The place to be on February 16, 2000 was Nippon Convention Center, Makuhari Messe, Japan. This was the place were Steve Jobs announced many of the hardware upgrades that we expected to hear about at MacWorld San Francisco in January, plus a couple of surprises.
New Professional laptops
The first announcements were the long awaited “Pismo” laptops, completing the upgrades to all “four quadrants” of Apple’s new product range to drop old legacy SCSI, serial and ADB systems and replacing them with Firewire, USB and Airport.
There were two models announced;
- PowerBook 400 MHz G3 with 64Meg RAM, 6gig hard drive, 6x DVD-ROM for US$2,499;
- PowerBook 500 MHz G3 with 128meg RAM, 12gig hard drive, 6x DVD-ROM for US$3,499.
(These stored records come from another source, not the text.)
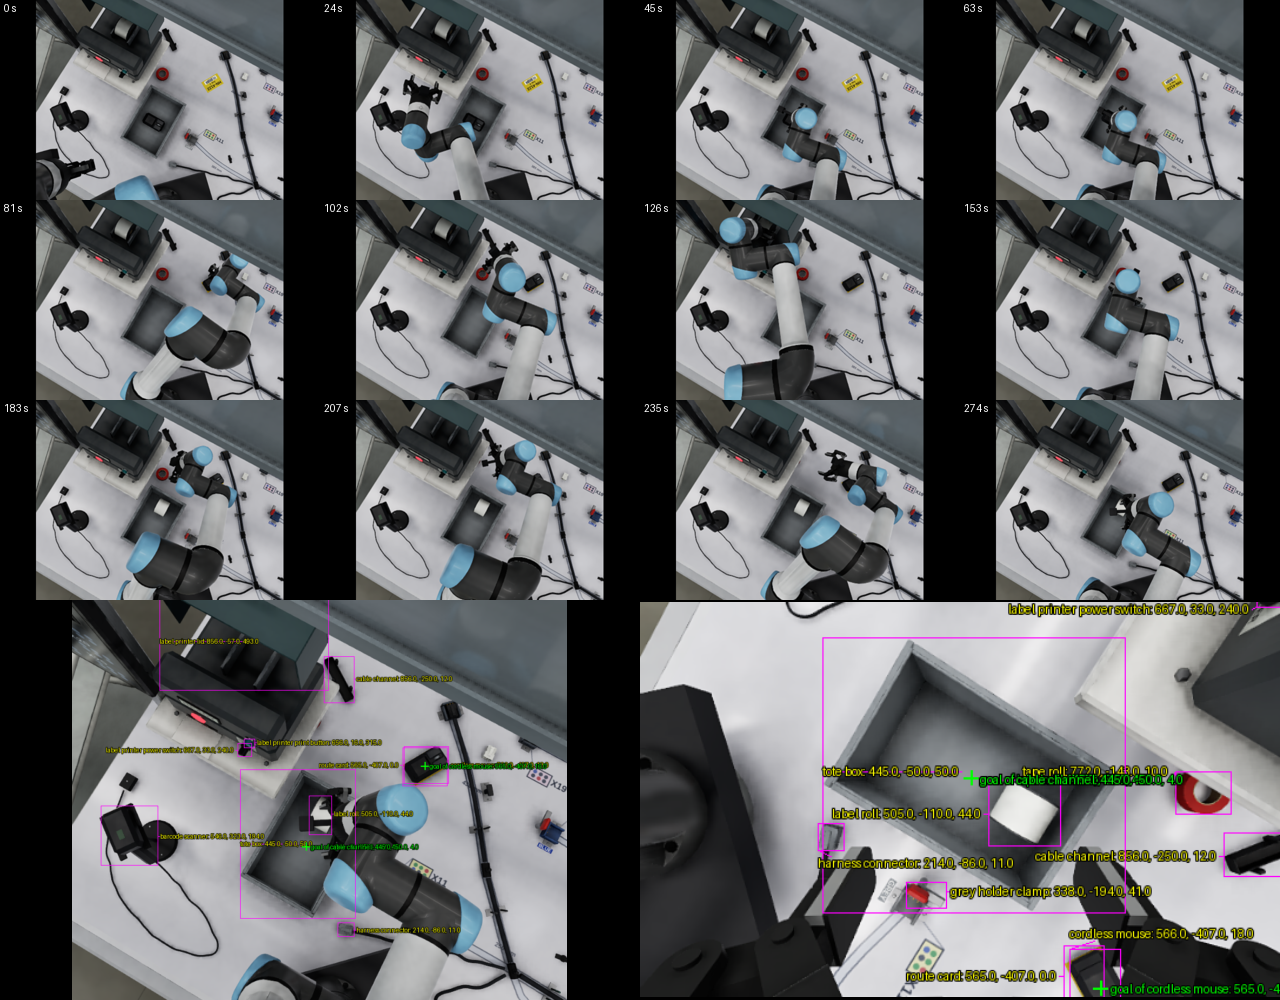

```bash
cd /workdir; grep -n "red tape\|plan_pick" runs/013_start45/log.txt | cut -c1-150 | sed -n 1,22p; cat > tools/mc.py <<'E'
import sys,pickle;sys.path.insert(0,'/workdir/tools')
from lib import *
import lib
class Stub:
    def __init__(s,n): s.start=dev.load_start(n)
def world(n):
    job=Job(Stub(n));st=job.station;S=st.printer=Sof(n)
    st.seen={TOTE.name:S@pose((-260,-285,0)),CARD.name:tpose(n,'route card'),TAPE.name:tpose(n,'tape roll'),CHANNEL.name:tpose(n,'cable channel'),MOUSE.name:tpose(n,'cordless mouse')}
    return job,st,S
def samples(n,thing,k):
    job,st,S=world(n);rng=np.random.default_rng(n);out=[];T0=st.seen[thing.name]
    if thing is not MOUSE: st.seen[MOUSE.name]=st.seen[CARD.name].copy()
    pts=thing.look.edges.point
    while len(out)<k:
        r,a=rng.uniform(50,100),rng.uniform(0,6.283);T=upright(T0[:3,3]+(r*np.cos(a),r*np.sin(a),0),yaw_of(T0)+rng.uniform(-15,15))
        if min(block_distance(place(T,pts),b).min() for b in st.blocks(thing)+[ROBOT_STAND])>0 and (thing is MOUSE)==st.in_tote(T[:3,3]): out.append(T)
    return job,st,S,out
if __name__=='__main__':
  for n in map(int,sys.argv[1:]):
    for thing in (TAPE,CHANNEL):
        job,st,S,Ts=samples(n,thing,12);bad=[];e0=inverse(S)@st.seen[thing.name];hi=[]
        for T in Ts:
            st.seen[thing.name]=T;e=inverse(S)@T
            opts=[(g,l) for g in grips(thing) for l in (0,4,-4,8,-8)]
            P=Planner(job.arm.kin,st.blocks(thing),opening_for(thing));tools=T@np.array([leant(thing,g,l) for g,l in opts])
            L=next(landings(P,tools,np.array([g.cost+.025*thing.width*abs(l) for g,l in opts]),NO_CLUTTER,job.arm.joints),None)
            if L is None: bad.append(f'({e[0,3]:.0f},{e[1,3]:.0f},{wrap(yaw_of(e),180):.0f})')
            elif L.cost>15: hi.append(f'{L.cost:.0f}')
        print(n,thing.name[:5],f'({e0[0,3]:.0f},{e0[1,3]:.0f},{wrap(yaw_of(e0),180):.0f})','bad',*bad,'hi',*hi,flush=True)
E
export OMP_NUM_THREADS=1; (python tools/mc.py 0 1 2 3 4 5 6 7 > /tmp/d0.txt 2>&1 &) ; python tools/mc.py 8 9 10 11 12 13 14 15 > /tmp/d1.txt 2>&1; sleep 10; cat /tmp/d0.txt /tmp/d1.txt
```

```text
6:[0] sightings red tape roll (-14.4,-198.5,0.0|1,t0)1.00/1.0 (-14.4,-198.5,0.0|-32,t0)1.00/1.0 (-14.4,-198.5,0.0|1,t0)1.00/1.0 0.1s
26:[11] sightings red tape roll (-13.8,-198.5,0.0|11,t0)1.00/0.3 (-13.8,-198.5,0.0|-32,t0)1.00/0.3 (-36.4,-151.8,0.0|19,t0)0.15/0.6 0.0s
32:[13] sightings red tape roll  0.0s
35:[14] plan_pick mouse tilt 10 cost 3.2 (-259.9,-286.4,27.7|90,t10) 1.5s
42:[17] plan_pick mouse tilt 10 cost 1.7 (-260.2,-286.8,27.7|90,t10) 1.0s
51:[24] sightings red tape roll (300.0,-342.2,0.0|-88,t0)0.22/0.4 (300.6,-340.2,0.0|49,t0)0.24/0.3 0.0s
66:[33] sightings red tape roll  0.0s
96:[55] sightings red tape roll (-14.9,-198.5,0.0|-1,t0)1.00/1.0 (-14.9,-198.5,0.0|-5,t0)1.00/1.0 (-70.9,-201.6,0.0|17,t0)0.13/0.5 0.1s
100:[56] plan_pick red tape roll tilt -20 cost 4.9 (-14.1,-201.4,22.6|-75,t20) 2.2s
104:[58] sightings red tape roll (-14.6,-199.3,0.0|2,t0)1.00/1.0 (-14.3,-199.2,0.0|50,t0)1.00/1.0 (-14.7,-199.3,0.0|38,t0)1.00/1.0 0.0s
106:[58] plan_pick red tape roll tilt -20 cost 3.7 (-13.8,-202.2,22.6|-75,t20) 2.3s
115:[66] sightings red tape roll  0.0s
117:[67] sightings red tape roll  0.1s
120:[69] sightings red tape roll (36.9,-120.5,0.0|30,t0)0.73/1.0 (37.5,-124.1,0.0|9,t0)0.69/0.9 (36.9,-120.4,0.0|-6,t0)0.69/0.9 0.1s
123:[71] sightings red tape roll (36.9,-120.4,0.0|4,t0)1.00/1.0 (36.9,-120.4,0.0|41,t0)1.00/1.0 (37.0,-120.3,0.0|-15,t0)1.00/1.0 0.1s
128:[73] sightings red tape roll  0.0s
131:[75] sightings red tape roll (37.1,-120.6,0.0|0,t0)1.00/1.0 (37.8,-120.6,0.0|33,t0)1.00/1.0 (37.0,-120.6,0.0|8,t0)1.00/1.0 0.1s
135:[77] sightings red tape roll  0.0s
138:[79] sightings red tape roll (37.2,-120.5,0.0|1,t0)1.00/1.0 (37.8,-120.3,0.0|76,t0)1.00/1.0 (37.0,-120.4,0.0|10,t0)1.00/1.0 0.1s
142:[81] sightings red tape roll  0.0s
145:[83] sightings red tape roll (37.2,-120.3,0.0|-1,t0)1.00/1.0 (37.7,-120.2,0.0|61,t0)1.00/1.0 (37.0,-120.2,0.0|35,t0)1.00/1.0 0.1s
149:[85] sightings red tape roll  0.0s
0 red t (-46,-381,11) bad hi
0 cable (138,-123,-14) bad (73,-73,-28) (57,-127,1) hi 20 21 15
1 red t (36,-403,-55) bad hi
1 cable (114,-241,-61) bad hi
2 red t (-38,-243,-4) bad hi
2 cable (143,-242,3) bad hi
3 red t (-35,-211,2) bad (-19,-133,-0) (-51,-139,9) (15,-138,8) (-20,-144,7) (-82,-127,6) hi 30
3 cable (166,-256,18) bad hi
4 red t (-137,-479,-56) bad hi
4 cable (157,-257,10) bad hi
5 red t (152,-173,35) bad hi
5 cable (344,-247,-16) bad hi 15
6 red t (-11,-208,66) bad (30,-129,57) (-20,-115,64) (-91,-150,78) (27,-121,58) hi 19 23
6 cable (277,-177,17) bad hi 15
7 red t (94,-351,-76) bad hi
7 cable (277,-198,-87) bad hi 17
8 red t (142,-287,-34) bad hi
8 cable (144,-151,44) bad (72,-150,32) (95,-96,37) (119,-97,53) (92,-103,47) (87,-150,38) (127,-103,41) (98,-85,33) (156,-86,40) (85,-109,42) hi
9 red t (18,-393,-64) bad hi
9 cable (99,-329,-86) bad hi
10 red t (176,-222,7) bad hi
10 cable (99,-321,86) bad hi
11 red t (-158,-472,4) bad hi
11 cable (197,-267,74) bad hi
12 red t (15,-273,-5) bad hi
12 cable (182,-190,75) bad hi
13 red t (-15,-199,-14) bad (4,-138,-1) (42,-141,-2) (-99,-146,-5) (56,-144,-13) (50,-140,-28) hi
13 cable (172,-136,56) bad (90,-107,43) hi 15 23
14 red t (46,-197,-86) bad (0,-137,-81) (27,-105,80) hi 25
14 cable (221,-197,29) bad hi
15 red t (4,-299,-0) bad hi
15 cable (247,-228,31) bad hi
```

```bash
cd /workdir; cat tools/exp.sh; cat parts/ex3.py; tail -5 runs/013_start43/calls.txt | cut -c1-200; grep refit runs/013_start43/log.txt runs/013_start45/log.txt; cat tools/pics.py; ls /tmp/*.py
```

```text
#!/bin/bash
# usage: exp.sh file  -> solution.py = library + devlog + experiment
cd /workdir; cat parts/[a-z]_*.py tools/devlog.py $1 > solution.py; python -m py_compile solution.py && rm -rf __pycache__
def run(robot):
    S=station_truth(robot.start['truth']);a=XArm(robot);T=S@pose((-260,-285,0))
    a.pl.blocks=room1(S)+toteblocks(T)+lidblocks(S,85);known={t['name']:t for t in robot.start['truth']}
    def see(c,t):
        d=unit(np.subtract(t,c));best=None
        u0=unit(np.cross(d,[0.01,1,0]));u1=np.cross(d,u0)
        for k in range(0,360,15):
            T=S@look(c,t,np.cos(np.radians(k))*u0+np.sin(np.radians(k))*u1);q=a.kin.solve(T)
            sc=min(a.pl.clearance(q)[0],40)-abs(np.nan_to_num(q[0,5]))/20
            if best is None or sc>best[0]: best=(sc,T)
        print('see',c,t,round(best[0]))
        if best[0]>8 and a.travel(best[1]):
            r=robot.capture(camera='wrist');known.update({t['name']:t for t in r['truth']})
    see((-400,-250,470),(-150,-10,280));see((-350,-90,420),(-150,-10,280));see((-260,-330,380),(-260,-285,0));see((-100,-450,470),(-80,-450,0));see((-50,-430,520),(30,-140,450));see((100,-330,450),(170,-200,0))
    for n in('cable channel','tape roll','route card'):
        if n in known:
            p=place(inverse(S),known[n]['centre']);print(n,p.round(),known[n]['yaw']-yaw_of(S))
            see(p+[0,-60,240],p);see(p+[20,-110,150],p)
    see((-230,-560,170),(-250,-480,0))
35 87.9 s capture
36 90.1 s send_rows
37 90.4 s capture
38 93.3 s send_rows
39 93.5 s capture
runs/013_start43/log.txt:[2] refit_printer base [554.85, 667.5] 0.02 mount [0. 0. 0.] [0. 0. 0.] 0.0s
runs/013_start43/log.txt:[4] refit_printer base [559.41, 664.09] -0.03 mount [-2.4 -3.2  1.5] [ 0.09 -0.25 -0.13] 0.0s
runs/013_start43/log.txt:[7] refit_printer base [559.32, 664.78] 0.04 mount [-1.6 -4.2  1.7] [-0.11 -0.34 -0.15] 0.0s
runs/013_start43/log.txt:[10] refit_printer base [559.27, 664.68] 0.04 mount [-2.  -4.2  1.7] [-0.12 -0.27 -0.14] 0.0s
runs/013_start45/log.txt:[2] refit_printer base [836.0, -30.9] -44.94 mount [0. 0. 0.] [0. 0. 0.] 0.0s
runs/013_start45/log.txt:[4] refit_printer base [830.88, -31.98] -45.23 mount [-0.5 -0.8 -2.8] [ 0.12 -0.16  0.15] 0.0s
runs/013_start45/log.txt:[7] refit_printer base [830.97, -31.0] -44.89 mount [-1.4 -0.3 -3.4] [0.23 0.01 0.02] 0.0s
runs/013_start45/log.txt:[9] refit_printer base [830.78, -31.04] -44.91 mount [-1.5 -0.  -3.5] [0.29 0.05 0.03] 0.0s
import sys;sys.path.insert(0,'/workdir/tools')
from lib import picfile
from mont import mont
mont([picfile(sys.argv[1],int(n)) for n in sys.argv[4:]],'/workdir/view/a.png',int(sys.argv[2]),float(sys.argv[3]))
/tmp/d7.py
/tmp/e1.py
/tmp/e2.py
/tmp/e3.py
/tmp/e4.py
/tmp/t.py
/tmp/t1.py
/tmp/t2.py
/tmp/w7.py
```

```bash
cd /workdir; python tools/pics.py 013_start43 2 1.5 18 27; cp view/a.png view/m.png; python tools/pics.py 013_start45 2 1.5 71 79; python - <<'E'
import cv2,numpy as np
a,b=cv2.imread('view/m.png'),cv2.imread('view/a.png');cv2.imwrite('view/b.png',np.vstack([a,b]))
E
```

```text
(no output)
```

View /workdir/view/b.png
Both models have the following features in common;
- 1MB level 2 backside cache and 100 MHz system bus;
- Support for up to 512MB of SDRAM;
- A 14.1-inch active-matrix display;
- A thin and light design that weighs only 5.7 pounds with weight-saving module and battery, or 6.1 pounds with DVD-ROM drive and battery;
- Ultra ATA/66 internal hard drives of up to 18GB;
- ATI RAGE Mobility 128 graphic controller featuring AGP 2X support for “exceptional” 2D/3D graphics performance, and 8MB SDRAM of video memory;
- VGA and S-Video ports for dual display and video mirroring;
Two USB ports; - Two FireWire ports;
- Built-in 10/100BASE-T Ethernet;
- 56K V.90 modem;
- Airport slot;
- Easy access to RAM expansion and removable hard drive through flip-up keyboard;
- Mac OS 9.
New iBooks
A couple of expected announcements for the iBook and a very pleasant surprise.
The basic iBook configuration has been updated to include double the memory and double the hard drive space – 64Meg and 6Gig respectively and with no price increase.
The nicest surprise for myself was the announcement of the iBook Special Edition.
It has the same basic configuration with screen size, RAM and hard drive as the regular iBook, but it has a 366Mhz G3 processor (compared to a 300Mhz G3) and has a really sexy Graphite and Ice colour scheme, which complements the G4 workstations very nicely. It has a small premium in price – about US$200 on top of the $US1,599
I still look forward to the inclusion of a VGA out port on the entire iBook range, while others expected FireWire and a DVD-ROM on the Special Edition. Still it is a very impressive and powerful, yet economical laptop.
The upgraded Blueberry and Tangerine iBooks, along with the Special Edition are available now through both the US and Australian Apple Stores, and should have hit Australian distributors by the time you read this article.
New G4 Configurations
Six new configurations for the G4 desktop series were also announced. The first three were just “speed-bumped” back to the original G4 announcement configurations ie: 400, 450 & 500Mhz. The other specs remain the same, including the price.
The remaining three systems are MacServer G4 systems, of which two ship with AppleShare IP and the remaining one with MacOS X Server 1.2. Pricing for the 500Mhz starts at US$4199. The configurations consist of;
- Macintosh Server G4 400 MHz with 1MB L2 cache contains 128meg RAM, ATI RAGE 128 PrAGP 2X with 16 MB video RAM, 20gig Ultra ATA/66 7,200 rpm hard drive, DVD-ROM drive, 10/100BASE-T Ethernet and AppleShare IP 6.3.1;
- Macintosh Server G4 500 MHz with 1MB L2 cache contains 256meg RAM, ATI RAGE 128 PrAGP 2X with 16MB video RAM, 18GB Ultra2 LVD SCSI 10,000 rpm hard drive, DVD-ROM drive, 10/100BASE-T Ethernet and AppleShare IP 6.3.1;
- Macintosh Server G4 with Mac OS X Server 500 MHz with 1MB L2 cache contains 256meg RAM, ATI RAGE 128 PrAGP 2X with 16MB video RAM, 18GB Ultra 2 LVD SCSI 10,000 rpm hard drive, DVD-ROM drive, 4-port 10/100BASE-T Ethernet controller and Mac OS X Server 1.2 software.